Bérénice de Racine dans une version bilingue franco-arabe.
Vespasien, empereur de Rome, vient de mourir. Tous les yeux se tournent à présent vers Titus, son fils, appelé à gouverner, et vers Bérénice, reine de Palestine, amante de Titus. Un murmure inquiet et hostile gronde dans Rome : le nouvel empereur osera-t-il hisser sur le trône sa maîtresse étrangère ?
Une version inédite, mêlant alexandrins raciniens et arabe littéraire surtitrée.

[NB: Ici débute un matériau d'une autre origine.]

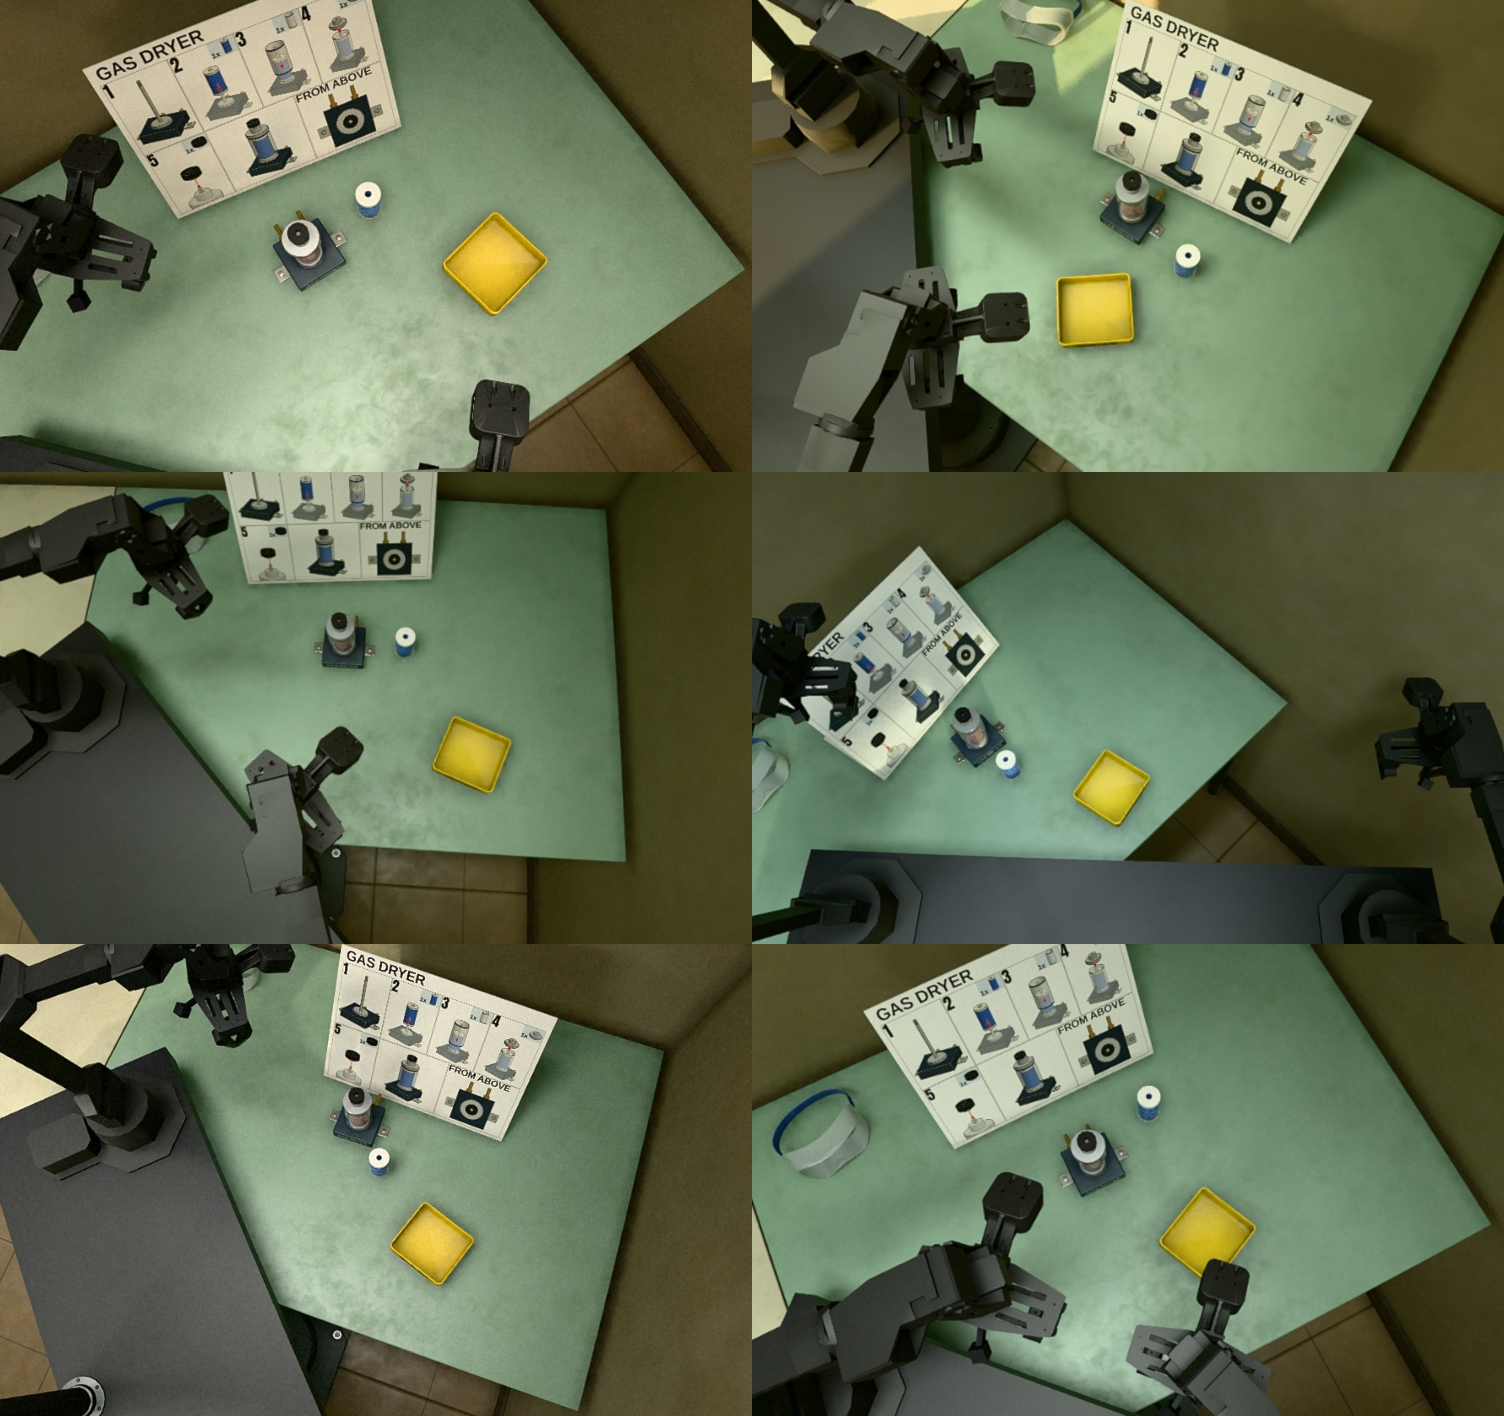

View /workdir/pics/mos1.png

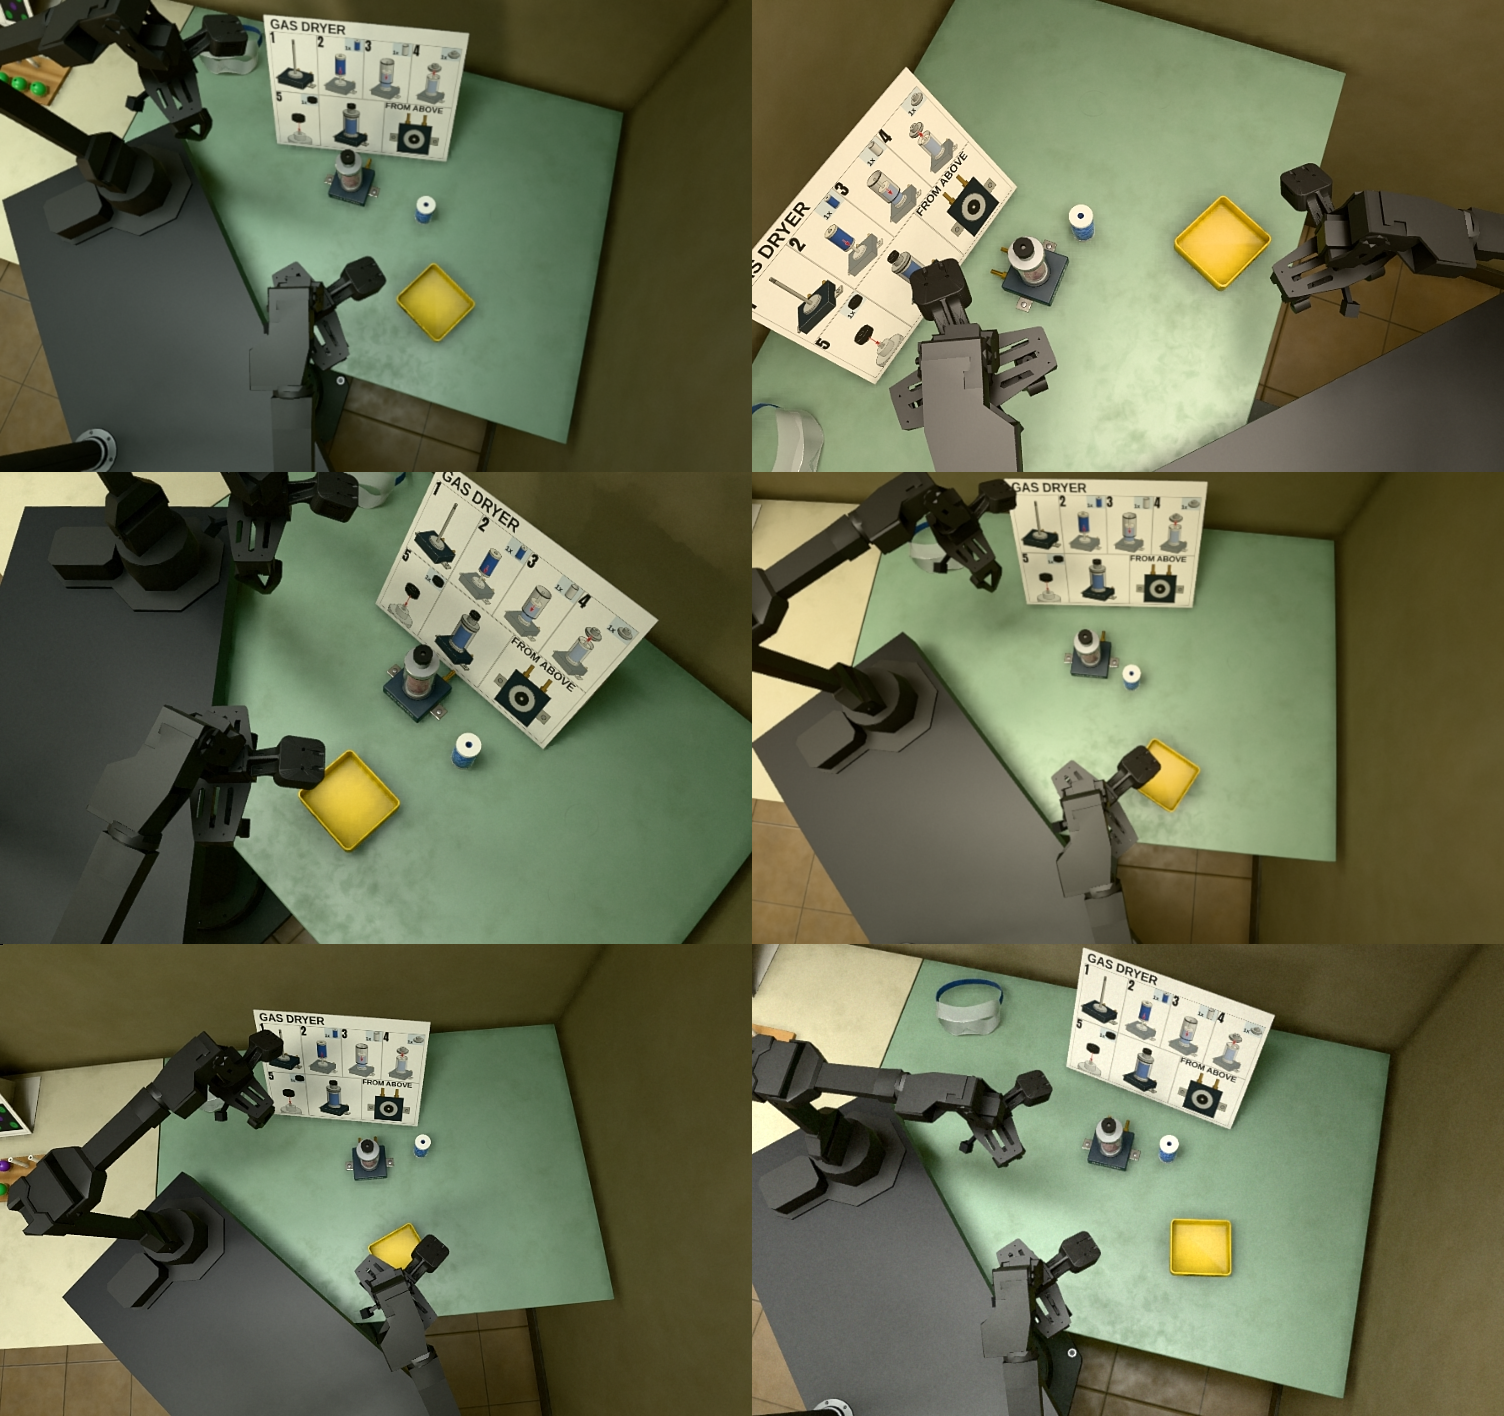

A l’origine du projet, une certitude : Bérénice n’est pas qu'une histoire d’amour, c’est une histoire politique. C’est l’histoire du racisme ordinaire qui vient ronger le fruit de l’amour, qui se niche au cœur de la politique, qui se fraye un chemin jusqu’à notre pensée, notre logique, notre intimité. C’est l’histoire d’un bonheur assassiné par une politique déshumanisée, d'un amour brisé par une « raison d’état » déraisonnable.
Le désir de traiter ce texte sous cet angle s’est fait de plus en plus urgent ces dernières années. Ce projet se présente à nos yeux comme le terrain d’une lutte contre la peur de l’autre et les discriminations raciales et misogynes, comme un champ de rencontre entre les cultures, les langues, les êtres.
Nous souhaitons avant toute chose une distribution qui donne à voir et à entendre l’altérité. Qui témoigne d’un amour dépassant les considérations de la langue et de la nationalité, mais vaincu néanmoins par des différences érigées comme des frontières. Car l’humain n’est pas rebuté par la différence ; ce sont les constructions sociales et politiques qui le font regarder l’autre comme une menace.
Bérénice, Antiochus, Phénice et Arsace sont incarné.e.s par des interprètes dont la langue maternelle n'est pas le français. Cette langue isole ces personnages, les protège et les lie. C’est entre eux la langue de la confidence, du secret, de la sincérité. C’est leur territoire, celui où Titus, où Rome ne peuvent pas les suivre. Dans cet univers aux couleurs de la domination romaine, c’est leur résistance. Cette langue qui tient Titus à distance, Bérénice essaie de l’oublier, mais elle la submergera pourtant – comme l’air après l’apnée – quand la rupture avec Titus surviendra. Ce sera aussi la langue choisie par Phénice, méfiante, lorsqu’elle ne voudra pas être comprise, ou par Antiochus seul face à son âme tourmentée.
Le travail de traduction est au coeur de la dramaturgie, les passages d’une langue à une autre se veulent lourds de sens. Parle-t-on la langue maternelle, la langue dans laquelle le coeur nous monte aux lèvres, ou celle dans laquelle l’autre a le plus de chance de nous comprendre ? Parle-t-on la langue du sentiment, ou celle de la négociation ? Ces passages d’une langue à l’autre, calculés ou spontanés, sont aussi impactants que des gestes, qu’un baiser ou qu’un coup de dague. Dans une pièce aussi politique et bouillonnante, les occasions ne manquent pas ; près de la moitié du texte sera en arabe littéraire.
Pourquoi l’arabe : parce qu’il est impossible à une oreille francophone non initiée de « deviner » l’arabe. Il nous importait de trouver une langue ayant peu de racines communes avec le français, afin de rendre le travail de traduction indispensable à la compréhension. Car c’est le nerf de la guerre : comprendre l’autre. Et c’est ce qui paraît infaisable à l’entourage de Titus, c’est ce qui rend cette reine si « étrangère ». Rien en elle n’est familier.
Et paradoxalement, cette langue si éloignée du français de Racine nous apparaît pourtant comme son équivalent poétique : l’arabe littéraire ne serait-il pas aux dialectes ce que les alexandrins sont au français d’aujourd’hui ? Ainsi, pas de hiérarchie dans la poésie, mais un simple jeu sur les sons, deux notes, deux couleurs se mêlant et se répondant.
Par moment le travail de traduction sera interrompu, ou dérobé aux regards. Le public se retrouvera confronté à la même problématique que Titus. « Qu’est-ce qu’elle dit ? qu’est-ce qu’il veut ? on ne comprend pas…» Pour aller vers l’autre, il deviendra nécessaire de se reposer sur d’autres outils que la langue… mais les mots sont-ils toujours indispensables ? Au-delà de sa parole, l’humain ne sait-il pas reconnaître l’humain en face de lui, ses passions, ses élans ?
Dans une démarche dramaturgique toujours en quête de résonnance poétique et humaniste, nous espérons faire de ce projet une invitation à l’empathie, à la curiosité, à la tolérance et au pacifisme.